A man and woman kneel in the supplicant position, their hands grasped in prayer holding rosaries, while they look upwards at an image of the Virgin Mary. The pair, rendered in ink on paper in line drawings, are referred to in the accompanying text as “bozales from Guinea,” terms which point to their origins on the continent of Africa.
Including Africans
This image is from a nearly 1200-page manuscript written in 1615 by Felipe Guaman Poma de Ayala, entitled El primer nueva corónica y buen gobierno (The First New Chronicle and Good Government). In over one thousand hand-written pages and almost four hundred line drawings, Guaman Poma relates Andean history, beginning with Inka mythology, history, and the state of early colonial Peru. The author’s primary goal was to highlight the abuses of the Spaniards against the Indigenous Andeans and to advocate for their better treatment and increased representation in the colonial bureaucracy. Guaman Poma’s argument takes on moralizing tones, positioning the Spaniards as wayward Christians for their abusive behavior, and highlighting the contrasting piety of Indigenous peoples, particularly those from noble families.
While most of the manuscript focuses on Indigenous Andeans (both historically and in relation to Spaniards in the colonial period), a small portion of the text looks as well to the presence of Africans within the Viceroyalty of Peru. Guaman Poma’s inclusion of Africans points to the reality of the Spanish colonial world which profited from the transatlantic slave trade and resulted in some of the earliest interaction between Europeans, Africans, and Indigenous Americans.

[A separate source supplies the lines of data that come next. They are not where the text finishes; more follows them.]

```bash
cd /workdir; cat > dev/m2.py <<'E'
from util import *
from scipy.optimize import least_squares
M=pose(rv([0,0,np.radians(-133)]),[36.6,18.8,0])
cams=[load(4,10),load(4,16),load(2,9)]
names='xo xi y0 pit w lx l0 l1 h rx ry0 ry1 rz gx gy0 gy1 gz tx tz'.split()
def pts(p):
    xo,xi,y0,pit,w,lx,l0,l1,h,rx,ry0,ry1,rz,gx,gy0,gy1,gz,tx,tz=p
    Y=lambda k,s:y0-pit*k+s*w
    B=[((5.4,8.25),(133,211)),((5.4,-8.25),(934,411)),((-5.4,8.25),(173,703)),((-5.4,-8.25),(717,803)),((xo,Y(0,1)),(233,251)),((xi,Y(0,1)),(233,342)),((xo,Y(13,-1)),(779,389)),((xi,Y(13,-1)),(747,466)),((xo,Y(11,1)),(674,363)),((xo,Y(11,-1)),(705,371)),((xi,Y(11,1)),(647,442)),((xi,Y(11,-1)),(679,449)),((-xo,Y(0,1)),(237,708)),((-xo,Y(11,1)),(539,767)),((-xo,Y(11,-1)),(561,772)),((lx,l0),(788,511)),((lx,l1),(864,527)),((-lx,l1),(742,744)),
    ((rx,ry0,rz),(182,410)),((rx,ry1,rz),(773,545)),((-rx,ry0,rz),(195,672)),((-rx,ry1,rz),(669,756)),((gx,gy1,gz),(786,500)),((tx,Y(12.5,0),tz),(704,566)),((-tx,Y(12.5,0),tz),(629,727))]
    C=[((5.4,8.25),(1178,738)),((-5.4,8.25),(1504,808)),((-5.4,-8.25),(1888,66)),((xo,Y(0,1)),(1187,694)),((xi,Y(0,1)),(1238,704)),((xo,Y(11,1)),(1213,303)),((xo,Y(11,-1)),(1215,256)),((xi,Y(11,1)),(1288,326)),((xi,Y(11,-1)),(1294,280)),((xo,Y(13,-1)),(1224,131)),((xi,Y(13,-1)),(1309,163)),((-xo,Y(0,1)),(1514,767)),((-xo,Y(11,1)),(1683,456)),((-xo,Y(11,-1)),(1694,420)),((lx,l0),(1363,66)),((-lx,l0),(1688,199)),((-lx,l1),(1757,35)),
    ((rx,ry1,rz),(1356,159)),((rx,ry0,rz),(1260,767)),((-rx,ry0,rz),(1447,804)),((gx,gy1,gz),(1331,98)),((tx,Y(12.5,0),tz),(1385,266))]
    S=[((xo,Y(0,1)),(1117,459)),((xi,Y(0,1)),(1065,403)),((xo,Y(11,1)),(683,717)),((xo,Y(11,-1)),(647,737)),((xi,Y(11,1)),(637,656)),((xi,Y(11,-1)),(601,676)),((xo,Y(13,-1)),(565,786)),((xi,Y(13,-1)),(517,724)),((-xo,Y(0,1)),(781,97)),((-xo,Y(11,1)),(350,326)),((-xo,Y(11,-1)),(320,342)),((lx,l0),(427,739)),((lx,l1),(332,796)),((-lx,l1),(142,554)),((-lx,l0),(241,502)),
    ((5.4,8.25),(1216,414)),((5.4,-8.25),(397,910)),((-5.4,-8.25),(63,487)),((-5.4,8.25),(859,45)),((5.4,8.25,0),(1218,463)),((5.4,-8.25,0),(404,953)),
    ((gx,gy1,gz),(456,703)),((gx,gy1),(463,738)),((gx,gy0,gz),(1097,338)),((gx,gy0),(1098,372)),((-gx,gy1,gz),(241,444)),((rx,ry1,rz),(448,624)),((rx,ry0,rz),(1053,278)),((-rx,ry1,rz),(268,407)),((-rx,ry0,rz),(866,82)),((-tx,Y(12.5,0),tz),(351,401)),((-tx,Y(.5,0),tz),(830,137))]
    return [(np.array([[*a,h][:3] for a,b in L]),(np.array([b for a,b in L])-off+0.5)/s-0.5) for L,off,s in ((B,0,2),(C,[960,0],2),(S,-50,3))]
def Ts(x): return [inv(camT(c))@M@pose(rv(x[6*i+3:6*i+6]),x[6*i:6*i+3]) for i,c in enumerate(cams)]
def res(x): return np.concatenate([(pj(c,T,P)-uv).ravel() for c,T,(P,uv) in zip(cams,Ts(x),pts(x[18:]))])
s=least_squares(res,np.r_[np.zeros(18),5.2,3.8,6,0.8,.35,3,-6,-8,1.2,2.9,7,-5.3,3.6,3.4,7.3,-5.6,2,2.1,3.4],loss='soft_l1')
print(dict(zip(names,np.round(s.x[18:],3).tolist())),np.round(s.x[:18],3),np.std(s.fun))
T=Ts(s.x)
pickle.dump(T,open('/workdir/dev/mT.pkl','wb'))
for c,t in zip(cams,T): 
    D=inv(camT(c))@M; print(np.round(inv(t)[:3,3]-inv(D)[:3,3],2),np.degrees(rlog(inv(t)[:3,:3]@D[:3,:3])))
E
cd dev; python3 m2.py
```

What, then, does the Andean nobleman tell us about Africans in Peru? The way that Guaman Poma features Africans and Afro-descendants in the manuscript gives us a view of the interactions between two groups who were not in power—decentering the viewpoints of Spanish colonizers. Spaniards called Africans directly from the continent bozales, which comes from a Spanish word for muzzle. They viewed bozales as potentially rebellious, violent, and lacking in Spanish acculturation. Guaman Poma, in contrast, describes bozales as true Christians:
Blacks, humble, Christian, and well married, like the bozal blacks from Guinea, they have taken on the faith of Jesus Christ and understand Christianity, are faithful, believe in God, keep the holy commandments and [practice] the holy and good works of mercy, are obedient servants of their masters…The Spaniards say that the bozal blacks are not worth anything, but they do not know of what they speak…Guaman Poma in Nueva Corónica
Later in the manuscript, Guaman Poma shows the same bozales cruelly beaten by their abusive master despite their devout faith. The image is violent and disturbing, and there are many others like it in the manuscript showing Indigenous Andeans beaten and killed by corrupt Spanish authorities. Despite the surface-level parallels of such images of suffering Africans and Andeans, Guaman Poma is first and foremost concerned with the advancement of his own people, and particularly of noble Andeans like himself.
Negros criollos: thieves and drunks
In contrast with the pious bozales, Guaman Poma negatively characterizes another African group that he refers to as negros criollos, or creole Black people. These are Afro descendants, in this case people born in Peru of African heritage.
In “How the black creoles steal money from their owner and give it to Indian prostitutes” Guaman Poma depicts a Black man exchanging money with an Indigenous woman. He describes Black creole men as “bachelors, rebellious, liars, thieves, pickpockets, robbers, tricksters, drunks, tobacco users, cheaters, low lives, pure scoundrels who often murder their own masters.” So what, in Guaman Poma’s mind, has changed from one generation to the next?
Spaniards thought of the negros criollos in more positive light, who, while still enslaved, had become more Hispanized than those born in Africa. Guaman Poma, however, inverts this hierarchy claiming that the influence of the Spaniards in fact catalyzes the nefarious behavior of those Africans who were more like their Spanish overlords. Furthermore, he is concerned about potential miscegenation with the Indigenous woman, who he depicts wearing authentic Andean dress similar to that worn before the conquest. Ultimately Guaman Poma, while depicting Africans in a different light than would be seen in a European viewpoint, advocated for the separation of the Indigenous and African populations, which aligned with the agenda of Spanish colonial administrators who feared alliance-building and uprisings.
Guaman Poma’s Africans in the Nueva Corónica represent just a small portion of the enormous manuscript. Still, they provide us with a revealing glimpse at interactions between Africans and Natives which rarely received attention in either the visual or written records of the period. Within these images we can see an Indigenous artist and author constructing ideas about race and hierarchy in an era in which Spaniards, as the colonial power, were the controllers of such processes. By celebrating the bozales and denigrating the negros criollos, Guaman Poma condemns the Spaniards in his mission to advocate for his own people.